The articles of the Works section open room to paths of study still little approached in our Historiography of Art. If in the latter the cultural production of the nineteenth century is almost identified with a vision of Art affirmed in the Illuminism and linked to the secular genres and themes, as well as to the acting of artists bond to academic postulates, the work of Nancy Rabello shows, in contrapuntal fashion, the relevance of a set of nineteenth century religious images, endowed with expressive particularities that differentiate them from those produced in the Brazilian colonial period.
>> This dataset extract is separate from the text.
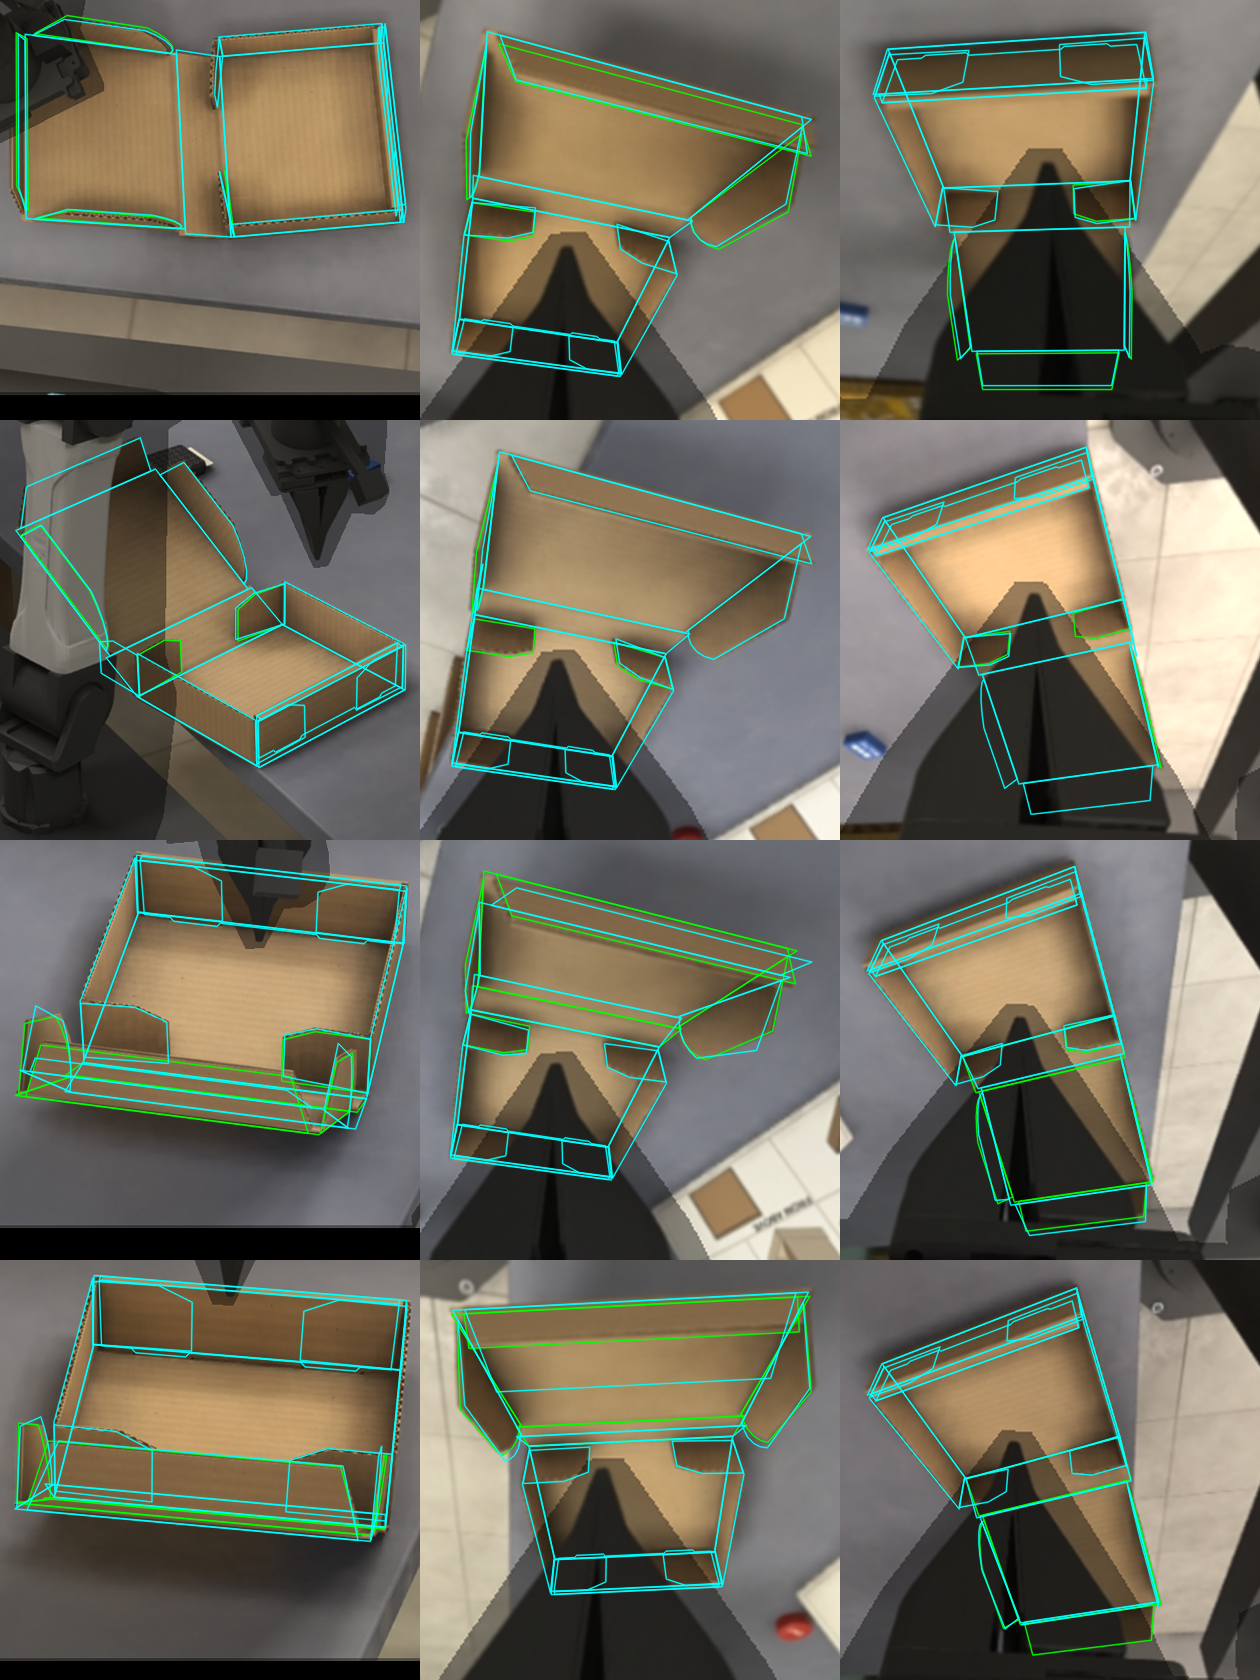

Now the text by Madalena Zaccara and Darlene Araújo, by broaching the Homeland Altar, a central monument in the urban landscape of the Paraíba Capital, João Pessoa, discuss aspects of the Public Art produced beyond the Rio-São Paulo axis.

The works of Architecture and Decorative Arts deepen the discussions about the Brazil-USA relations, be in the field of the affirmation of notions of Progress and Modernity, made salient by Jorge Nassar Fleury in his analysis of the Brazilian participation in the Chicago Exhibition, in 1893, be in the field of the artistic and cultural exchanges, evidenced in the article of Fernando Atique on the trajectory of the architect George Henry Krug, graduated in University of Pennsylvania.

In the Artistic Teaching section, Alba Carneiro Bielinski presents a panorama of the history of the Arts and Crafts Lyceum, an institution that, since the middle of the nineteenth century, played a very important role in the formation of professionals linked to the Applied Arts and which we will come to call attention again in the next issues of 19&20. Now Reginaldo da Rocha Leite presents new results from his researches on the pedagogy of the Imperial Academy of Fine Arts, highlighting, this turn, the fundamental importance that the knowledge of the distinct European Artistic Schools had to the Brazilian academic teaching.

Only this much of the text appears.